Critiquing the Visual.ly Divorce PostPosted: March 13, 2012
Update: Paul Van Slembrouck, the designer of this graphic, has responded to the critique. Be sure to read his comments below!
I am a teaching fellow for a class at Harvard called “The Art of Numbers,” which teaches principles of data presentation to undergraduates from all concentrations. For a recent midterm, students were asked to analyze this graphic from Visual.ly:
For valentine’s day Visual.ly posted a series of visualizations of divorce statistics in the U.S.. Several aspects about this graph bothered me, and I thought it would make for a good exam question.
The point of this graph is to show the distribution in education levels of women who got divorced in 2008. The relative proportions are shown as flowers (from Tim Burton’s cottage, apparently) of different sizes.
The class is structured around the design philosophy of Edward Tufte, and in particular his book The Visual Display of Quantitative Information. The graphic above fails several of the design criteria put forth in that book:
Maximize Data Density
There are only 4 numbers behind this graphic. Would the information be any less clear if the four numbers were listed in a table?
Minimize Graphical Ambiguity
Most humans are pretty bad at estimating the relative sizes of 2-dimensional figures (they are even worse with 3 dimensions). This is one reason why pie charts are almost never an optimal representation of data — we are much better at comparing relative lengths than areas. This graph, while not as flashy, is more to the point:
Here the quantity is mapped onto height, making it easier to compare the relative categories.
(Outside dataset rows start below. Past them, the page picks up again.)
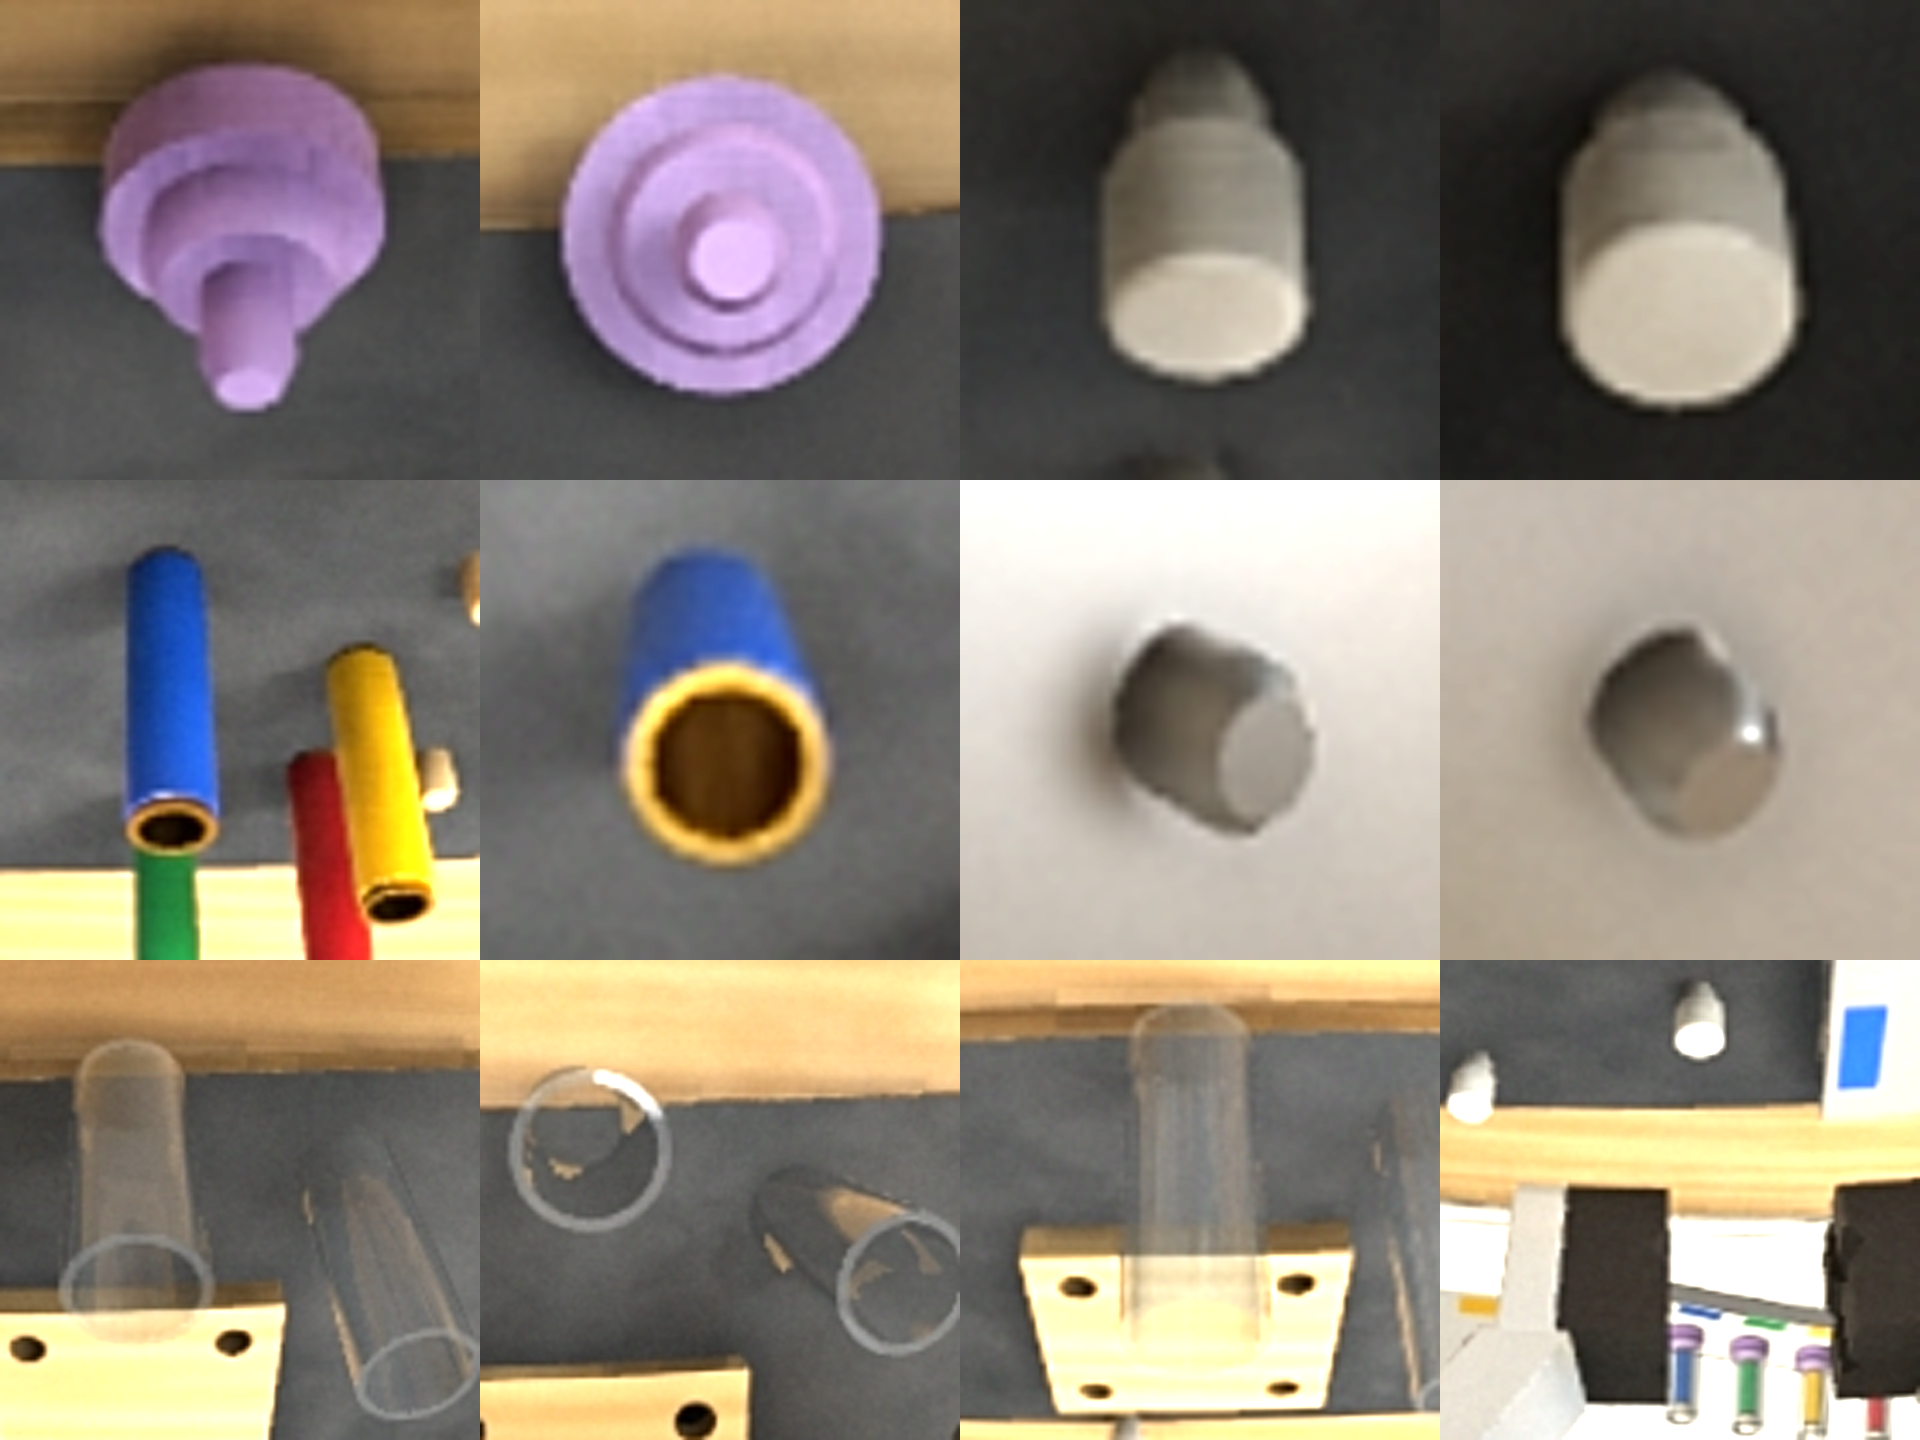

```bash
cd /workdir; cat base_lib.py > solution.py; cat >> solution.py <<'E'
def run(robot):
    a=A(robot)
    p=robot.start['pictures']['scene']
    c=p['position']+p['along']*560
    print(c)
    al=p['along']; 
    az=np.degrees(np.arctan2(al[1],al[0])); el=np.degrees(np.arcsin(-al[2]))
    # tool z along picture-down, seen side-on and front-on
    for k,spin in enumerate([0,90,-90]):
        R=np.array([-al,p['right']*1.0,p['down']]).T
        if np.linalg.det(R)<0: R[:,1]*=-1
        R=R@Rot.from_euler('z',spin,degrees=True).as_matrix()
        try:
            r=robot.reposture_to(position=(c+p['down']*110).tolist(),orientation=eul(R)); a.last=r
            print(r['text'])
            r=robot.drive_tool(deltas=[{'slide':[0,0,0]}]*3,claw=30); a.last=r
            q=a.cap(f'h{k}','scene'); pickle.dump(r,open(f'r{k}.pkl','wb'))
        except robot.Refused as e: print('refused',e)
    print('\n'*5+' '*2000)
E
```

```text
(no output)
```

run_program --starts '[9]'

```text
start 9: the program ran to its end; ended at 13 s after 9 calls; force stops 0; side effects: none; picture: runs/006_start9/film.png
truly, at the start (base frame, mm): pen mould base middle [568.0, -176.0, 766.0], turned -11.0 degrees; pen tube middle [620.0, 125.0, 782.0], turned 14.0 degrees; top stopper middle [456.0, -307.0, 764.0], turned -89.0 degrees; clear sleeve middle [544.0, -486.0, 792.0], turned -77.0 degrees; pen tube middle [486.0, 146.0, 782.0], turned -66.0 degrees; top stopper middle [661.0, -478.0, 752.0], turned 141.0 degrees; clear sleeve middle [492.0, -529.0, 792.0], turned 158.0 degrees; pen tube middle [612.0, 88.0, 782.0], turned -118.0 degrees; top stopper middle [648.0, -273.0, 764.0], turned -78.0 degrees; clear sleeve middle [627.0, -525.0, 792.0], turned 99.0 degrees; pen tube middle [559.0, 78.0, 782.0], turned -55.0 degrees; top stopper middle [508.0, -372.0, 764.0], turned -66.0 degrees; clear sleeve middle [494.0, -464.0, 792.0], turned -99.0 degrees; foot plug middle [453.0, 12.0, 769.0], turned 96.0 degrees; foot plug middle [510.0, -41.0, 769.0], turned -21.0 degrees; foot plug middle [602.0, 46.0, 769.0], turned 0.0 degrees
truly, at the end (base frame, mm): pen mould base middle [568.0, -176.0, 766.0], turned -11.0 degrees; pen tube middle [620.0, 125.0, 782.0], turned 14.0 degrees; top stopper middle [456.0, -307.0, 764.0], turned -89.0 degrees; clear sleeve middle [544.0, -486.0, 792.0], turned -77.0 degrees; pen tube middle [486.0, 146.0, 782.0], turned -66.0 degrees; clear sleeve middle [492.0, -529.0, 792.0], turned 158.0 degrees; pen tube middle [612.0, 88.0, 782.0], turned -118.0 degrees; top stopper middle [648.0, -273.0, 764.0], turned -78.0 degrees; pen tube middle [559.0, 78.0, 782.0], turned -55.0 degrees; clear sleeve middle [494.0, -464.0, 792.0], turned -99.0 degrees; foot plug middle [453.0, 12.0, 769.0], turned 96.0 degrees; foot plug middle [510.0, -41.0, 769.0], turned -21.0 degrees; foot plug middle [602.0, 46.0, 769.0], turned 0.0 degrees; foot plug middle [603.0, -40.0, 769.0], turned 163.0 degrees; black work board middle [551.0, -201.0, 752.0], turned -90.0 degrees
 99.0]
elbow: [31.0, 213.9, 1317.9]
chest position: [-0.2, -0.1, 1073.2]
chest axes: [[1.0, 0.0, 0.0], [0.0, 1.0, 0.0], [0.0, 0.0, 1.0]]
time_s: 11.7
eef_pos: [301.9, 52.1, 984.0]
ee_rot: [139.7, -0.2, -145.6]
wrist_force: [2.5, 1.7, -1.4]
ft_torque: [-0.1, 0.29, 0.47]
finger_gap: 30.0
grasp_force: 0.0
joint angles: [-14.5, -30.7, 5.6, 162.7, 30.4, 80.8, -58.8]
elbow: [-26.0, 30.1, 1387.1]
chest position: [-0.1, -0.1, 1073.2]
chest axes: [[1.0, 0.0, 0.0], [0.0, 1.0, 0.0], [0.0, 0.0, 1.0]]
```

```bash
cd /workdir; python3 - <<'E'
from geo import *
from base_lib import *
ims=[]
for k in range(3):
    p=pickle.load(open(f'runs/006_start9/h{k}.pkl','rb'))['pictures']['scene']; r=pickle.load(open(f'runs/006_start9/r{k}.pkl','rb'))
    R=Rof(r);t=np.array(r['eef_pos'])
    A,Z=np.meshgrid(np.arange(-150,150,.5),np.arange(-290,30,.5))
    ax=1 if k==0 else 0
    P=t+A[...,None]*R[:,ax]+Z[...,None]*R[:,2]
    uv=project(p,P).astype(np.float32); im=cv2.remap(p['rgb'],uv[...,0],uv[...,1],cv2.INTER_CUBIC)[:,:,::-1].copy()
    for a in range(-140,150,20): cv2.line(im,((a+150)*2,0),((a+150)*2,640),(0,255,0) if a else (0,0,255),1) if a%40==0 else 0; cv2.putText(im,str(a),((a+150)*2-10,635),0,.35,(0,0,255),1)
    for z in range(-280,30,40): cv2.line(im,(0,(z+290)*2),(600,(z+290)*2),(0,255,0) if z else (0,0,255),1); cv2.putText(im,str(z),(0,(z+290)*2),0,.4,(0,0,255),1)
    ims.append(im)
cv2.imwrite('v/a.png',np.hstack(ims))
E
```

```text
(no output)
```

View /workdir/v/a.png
The number of displayed dimensions should not exceed the number of data dimensions
Most of the graphical elements in Visual.ly’s image are superflous to the data — that is, they don’t encode any information. What does the height of the flowers mean? The number of leaves? The distance between flowers? Nothing. This extra decoration (Tufte might call it “chart junk”) at best distracts from the data, and at worst misleads the reader into interpreting data that doesn’t exist.
There is a more sinister issue with this graph — one which I believe flirts with Visual.ly’s code of ethics. The conclusion drawn from this graph is that “70 percent of divorced women did not finish college …women with higher levels of education wait longer to get married and report higher levels of satisfication than their less-educated counterparts.”
This conclusion ignores the education distribution for the population as a whole. This is important — were there fewer divorces among the college-educated because such people are less likely to divorce, or simply because there are fewer of them?
To emphasize the problem, consider the category of “women who divorced in 2008 and have won $10,000 or more in the lottery.” There are probably a few such women, and the divorce rate within this category is (obviously) 100%. However, they would represent a vanishingly small flower on the plot, since — overall — very few women fall into this category. Might Visual.ly conclude that divorced lottery winners have low divorce rates from this information?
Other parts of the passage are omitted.